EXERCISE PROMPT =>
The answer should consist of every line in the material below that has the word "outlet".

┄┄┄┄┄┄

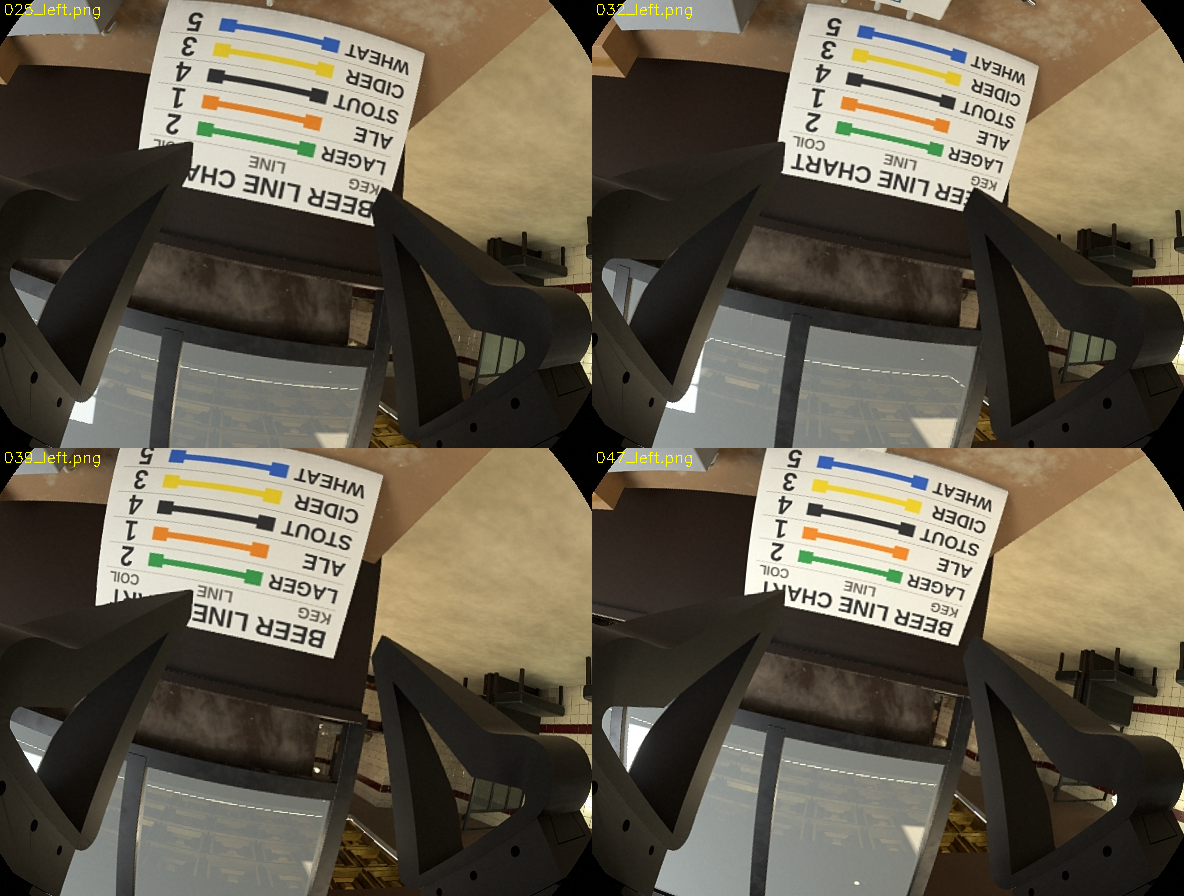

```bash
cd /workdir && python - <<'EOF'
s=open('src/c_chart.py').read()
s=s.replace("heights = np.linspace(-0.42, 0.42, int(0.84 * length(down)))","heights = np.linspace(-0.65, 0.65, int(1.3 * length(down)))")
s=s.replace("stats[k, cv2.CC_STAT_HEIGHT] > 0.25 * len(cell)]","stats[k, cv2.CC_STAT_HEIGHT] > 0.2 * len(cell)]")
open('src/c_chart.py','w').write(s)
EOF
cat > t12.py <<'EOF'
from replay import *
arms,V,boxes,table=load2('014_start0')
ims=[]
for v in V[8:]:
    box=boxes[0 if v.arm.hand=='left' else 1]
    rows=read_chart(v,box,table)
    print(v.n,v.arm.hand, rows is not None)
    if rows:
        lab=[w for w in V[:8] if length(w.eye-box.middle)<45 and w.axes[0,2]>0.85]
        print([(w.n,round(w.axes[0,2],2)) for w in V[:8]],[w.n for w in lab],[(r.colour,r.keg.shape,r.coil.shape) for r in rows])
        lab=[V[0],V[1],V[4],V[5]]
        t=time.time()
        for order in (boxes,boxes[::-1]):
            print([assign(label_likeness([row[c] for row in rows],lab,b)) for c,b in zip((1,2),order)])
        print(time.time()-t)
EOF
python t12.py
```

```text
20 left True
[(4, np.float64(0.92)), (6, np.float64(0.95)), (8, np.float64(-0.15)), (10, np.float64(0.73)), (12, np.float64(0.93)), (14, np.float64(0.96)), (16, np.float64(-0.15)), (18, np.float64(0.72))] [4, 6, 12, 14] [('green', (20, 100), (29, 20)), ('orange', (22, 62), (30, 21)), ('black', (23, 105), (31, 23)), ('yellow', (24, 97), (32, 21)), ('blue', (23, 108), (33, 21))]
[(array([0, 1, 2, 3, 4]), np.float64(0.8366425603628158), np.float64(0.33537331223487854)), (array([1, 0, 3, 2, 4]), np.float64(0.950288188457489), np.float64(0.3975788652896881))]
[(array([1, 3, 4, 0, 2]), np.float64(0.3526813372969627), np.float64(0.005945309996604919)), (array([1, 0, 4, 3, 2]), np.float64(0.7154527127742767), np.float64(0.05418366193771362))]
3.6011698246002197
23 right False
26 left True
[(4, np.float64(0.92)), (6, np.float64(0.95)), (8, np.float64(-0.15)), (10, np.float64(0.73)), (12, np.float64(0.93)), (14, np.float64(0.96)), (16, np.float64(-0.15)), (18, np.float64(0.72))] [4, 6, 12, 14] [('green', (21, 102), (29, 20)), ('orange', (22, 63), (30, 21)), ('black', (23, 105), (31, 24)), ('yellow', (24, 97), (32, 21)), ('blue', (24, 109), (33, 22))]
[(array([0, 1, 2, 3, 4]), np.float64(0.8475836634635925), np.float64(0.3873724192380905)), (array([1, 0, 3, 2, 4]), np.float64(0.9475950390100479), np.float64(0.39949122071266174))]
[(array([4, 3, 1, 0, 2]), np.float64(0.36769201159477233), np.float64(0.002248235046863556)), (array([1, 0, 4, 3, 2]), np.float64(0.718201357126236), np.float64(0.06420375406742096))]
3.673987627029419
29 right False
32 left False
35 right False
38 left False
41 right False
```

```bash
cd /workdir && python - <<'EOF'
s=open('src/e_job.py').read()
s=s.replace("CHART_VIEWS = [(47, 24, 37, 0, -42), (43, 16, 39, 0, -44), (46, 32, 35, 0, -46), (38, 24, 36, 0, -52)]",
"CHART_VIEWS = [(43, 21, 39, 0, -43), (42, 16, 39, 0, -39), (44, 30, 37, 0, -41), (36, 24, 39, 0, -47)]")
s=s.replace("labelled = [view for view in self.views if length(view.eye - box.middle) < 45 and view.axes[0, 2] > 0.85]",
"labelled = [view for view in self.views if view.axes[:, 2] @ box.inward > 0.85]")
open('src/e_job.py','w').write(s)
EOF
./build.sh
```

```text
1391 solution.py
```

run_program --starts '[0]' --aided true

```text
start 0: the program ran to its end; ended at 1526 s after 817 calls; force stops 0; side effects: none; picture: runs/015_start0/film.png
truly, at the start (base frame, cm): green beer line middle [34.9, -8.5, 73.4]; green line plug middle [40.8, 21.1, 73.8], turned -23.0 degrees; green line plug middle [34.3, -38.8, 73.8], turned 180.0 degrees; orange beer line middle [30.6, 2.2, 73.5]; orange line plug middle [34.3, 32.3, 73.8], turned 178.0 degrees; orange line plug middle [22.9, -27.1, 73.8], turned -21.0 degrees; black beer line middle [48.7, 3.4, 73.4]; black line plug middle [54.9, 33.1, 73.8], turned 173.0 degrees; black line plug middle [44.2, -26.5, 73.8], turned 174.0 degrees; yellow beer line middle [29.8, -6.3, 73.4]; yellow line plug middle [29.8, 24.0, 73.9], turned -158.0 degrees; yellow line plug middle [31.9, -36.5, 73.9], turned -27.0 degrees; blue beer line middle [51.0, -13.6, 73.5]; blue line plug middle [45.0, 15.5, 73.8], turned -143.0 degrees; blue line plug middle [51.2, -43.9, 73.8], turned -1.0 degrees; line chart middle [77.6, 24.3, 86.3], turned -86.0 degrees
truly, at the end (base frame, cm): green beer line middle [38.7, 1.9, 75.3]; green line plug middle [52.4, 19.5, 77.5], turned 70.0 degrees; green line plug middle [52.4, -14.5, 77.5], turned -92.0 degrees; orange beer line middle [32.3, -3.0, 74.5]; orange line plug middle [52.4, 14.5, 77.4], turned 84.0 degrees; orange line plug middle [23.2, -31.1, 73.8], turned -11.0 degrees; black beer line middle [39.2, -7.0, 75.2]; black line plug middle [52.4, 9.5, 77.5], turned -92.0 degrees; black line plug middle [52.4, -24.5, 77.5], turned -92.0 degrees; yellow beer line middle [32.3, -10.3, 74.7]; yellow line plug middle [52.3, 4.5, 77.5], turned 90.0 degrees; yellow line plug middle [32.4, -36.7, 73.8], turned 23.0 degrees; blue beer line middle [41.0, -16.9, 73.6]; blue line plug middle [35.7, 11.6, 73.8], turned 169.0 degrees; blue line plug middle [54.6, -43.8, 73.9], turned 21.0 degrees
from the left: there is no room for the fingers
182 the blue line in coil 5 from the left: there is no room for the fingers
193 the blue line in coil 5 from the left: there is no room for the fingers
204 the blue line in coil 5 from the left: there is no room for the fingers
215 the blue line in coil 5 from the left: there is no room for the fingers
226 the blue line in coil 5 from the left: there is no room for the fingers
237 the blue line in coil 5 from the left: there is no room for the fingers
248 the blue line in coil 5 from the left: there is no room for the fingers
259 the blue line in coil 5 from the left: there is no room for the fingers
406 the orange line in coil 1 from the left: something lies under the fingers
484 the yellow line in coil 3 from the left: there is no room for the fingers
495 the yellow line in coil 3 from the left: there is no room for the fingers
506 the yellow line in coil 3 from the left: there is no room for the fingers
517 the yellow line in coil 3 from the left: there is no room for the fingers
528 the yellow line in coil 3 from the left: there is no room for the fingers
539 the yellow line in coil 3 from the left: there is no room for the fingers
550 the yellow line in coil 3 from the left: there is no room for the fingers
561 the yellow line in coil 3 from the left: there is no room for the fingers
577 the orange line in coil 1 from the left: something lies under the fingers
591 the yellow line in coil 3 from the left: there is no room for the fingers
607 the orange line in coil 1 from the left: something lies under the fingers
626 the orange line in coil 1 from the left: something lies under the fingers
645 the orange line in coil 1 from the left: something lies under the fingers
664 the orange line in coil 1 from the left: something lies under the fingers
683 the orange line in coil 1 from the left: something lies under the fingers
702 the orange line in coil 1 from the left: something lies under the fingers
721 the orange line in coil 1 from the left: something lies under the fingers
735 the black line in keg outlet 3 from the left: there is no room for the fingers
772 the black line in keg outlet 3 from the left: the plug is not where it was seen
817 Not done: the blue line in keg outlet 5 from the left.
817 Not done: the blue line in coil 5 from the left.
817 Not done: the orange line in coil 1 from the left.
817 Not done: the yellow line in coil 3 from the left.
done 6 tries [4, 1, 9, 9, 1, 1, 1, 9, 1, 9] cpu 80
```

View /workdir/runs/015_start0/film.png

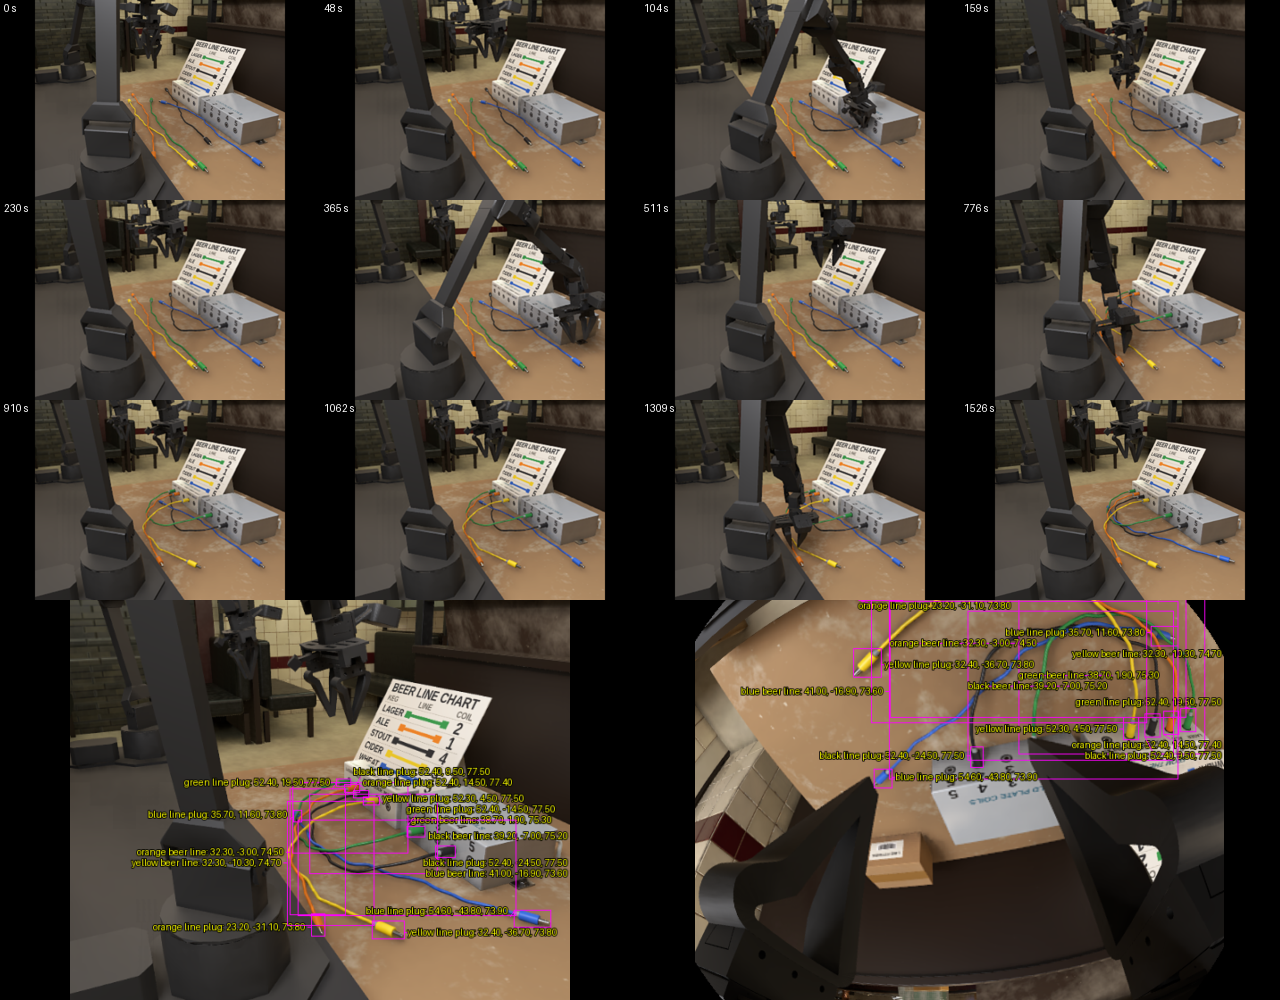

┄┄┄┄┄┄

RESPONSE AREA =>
735 the black line in keg outlet 3 from the left: there is no room for the fingers
772 the black line in keg outlet 3 from the left: the plug is not where it was seen
817 Not done: the blue line in keg outlet 5 from the left.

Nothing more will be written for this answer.